Design: Descriptive study based on literature review and analysis of the WHO/HAI database on medicine prices

Setting: Over 60 countries at all income levels were studied for tax practices as applied to medicine, and literature was reviewed on evidence of price-responsiveness to medicine price changes.

Results: Medicine tax data are presented for over 60 countries. Taxes are often the third biggest component in a medicine’s retail price, after manufacturer’s selling price and distribution mark-ups. Taxes are often levied cumulatively at local, state, and national levels. Medicine taxes yield between 0.5 and 1.6% of total government revenue for a sample of countries assessed. Countries at all income levels raise taxes from the sales of medicine. Yet some countries, including low-income countries, specifically exempt medicines from all taxes. The price-responsiveness of demand for medicines has been measured in several settings and shown to be positive but less than one, meaning that an increase in price, other things being equal, will reduce demand and vice-versa. Some groups of people (i.e., the poor and the elderly) are more sensitive to price changes than others.

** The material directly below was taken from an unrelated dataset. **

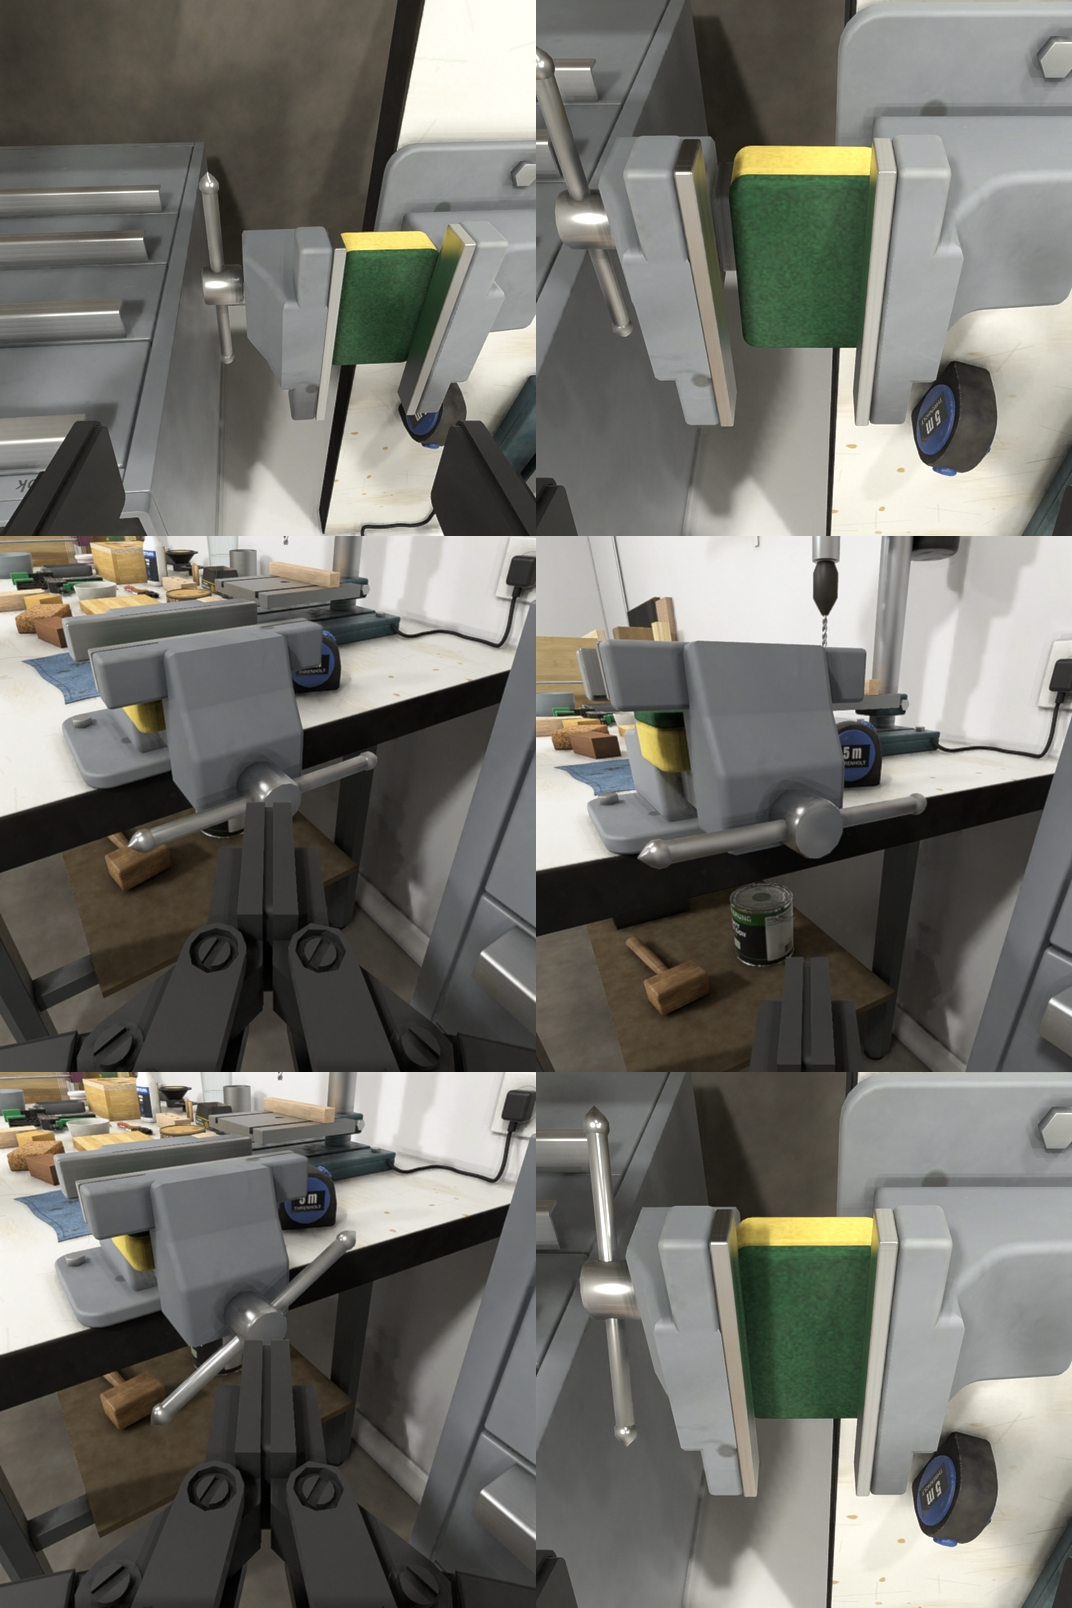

Conclusion: Evidence about peoples’ price-responsiveness for health care in general and medicines in particular is reviewed, and the economic case for and against taxing medicines is assessed. Arguments for orienting tax systems away from medicines and toward health- and welfare-damaging goods and actions are presented, with some estimates of the magnitude of potential revenue generation. Higher taxes on alcohol, tobacco, sugary soft drinks, and fatty foods are shown to have sufficient potential to offset tax losses from reductions in tax on medicines in different settings.